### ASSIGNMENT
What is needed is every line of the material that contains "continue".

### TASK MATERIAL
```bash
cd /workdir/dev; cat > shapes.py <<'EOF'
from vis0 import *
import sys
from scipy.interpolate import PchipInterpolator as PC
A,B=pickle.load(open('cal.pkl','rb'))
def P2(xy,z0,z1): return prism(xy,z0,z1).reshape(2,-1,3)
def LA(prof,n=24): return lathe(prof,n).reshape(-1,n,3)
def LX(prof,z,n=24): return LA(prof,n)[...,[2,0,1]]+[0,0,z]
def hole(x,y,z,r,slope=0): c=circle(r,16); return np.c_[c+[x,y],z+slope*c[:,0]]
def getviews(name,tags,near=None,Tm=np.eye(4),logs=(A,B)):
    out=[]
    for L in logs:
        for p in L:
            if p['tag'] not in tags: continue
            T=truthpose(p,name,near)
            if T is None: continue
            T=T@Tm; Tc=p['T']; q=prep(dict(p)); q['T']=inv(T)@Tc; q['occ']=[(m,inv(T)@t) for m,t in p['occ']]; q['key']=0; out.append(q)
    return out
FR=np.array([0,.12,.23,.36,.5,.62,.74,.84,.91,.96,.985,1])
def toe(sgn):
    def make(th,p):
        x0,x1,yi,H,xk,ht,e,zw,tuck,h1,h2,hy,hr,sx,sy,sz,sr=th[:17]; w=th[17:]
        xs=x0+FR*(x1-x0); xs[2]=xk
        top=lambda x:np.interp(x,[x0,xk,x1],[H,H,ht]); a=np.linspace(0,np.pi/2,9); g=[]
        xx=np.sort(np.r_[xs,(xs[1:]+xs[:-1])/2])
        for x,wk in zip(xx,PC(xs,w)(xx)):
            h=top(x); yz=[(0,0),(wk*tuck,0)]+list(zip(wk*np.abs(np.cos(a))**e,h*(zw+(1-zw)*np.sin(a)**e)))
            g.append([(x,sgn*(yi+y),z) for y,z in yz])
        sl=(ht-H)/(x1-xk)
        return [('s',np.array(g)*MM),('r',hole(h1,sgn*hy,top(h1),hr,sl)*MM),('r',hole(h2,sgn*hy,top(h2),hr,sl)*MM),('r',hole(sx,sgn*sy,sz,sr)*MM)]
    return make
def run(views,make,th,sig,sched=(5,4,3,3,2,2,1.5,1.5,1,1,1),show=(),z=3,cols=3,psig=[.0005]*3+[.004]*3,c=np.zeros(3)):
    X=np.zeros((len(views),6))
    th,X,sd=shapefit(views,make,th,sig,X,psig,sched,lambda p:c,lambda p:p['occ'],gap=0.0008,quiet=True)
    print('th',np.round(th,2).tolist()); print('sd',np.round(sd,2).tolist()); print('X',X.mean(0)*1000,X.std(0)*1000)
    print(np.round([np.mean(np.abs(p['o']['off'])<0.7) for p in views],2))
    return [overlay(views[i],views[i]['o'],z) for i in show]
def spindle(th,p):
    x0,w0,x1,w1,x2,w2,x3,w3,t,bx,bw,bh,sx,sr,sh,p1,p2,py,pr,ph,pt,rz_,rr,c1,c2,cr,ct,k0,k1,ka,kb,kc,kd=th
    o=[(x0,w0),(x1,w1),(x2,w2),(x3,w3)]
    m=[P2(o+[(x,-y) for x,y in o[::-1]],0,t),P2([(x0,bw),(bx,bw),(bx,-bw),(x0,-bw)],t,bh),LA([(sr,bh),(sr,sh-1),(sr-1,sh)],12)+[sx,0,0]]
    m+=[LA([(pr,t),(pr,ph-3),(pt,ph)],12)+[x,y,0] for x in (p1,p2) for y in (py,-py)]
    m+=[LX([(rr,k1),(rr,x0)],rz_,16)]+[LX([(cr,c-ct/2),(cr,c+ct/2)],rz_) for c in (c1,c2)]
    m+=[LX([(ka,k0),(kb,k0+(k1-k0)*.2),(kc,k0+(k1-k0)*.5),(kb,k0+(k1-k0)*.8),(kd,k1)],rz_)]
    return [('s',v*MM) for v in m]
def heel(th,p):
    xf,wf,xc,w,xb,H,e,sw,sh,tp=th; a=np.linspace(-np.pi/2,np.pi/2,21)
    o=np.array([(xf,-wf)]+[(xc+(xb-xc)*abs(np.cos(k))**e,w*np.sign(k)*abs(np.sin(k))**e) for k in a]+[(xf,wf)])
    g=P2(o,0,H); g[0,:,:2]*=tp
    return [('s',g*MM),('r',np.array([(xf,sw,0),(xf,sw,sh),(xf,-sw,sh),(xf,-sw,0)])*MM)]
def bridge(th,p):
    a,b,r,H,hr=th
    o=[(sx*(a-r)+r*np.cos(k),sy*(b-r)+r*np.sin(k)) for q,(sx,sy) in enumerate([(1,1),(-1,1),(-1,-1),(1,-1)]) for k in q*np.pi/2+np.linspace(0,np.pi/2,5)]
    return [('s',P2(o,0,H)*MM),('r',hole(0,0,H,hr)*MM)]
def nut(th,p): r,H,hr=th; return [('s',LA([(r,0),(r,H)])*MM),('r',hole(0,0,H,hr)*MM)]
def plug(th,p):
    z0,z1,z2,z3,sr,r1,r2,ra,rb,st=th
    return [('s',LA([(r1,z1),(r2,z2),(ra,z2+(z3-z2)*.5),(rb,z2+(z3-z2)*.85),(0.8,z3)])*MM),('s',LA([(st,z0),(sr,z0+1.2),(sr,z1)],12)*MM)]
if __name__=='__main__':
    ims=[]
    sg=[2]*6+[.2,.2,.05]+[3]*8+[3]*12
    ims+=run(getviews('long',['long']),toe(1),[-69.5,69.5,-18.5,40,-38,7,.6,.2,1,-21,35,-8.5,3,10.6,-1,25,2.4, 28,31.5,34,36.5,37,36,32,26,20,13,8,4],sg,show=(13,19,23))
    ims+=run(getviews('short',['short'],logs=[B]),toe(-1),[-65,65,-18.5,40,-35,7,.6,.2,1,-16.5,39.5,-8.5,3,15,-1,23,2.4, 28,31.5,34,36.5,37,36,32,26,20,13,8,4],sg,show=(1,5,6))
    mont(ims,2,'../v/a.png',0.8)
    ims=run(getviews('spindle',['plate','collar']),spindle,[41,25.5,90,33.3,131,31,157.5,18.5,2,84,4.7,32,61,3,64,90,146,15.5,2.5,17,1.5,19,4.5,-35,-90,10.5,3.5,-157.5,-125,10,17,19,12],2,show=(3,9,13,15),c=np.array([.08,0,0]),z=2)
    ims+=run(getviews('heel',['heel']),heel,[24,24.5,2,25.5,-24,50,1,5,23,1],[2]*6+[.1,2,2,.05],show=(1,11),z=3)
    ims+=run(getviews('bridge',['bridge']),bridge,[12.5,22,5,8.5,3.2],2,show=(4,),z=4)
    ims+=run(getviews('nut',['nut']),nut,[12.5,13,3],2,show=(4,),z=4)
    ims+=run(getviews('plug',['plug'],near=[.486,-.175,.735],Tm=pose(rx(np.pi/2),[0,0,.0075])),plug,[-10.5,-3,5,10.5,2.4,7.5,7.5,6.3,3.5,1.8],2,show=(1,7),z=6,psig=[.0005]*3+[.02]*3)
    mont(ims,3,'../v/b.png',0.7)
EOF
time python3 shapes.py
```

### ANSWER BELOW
            if p['tag'] not in tags: continue
            if T is None: continue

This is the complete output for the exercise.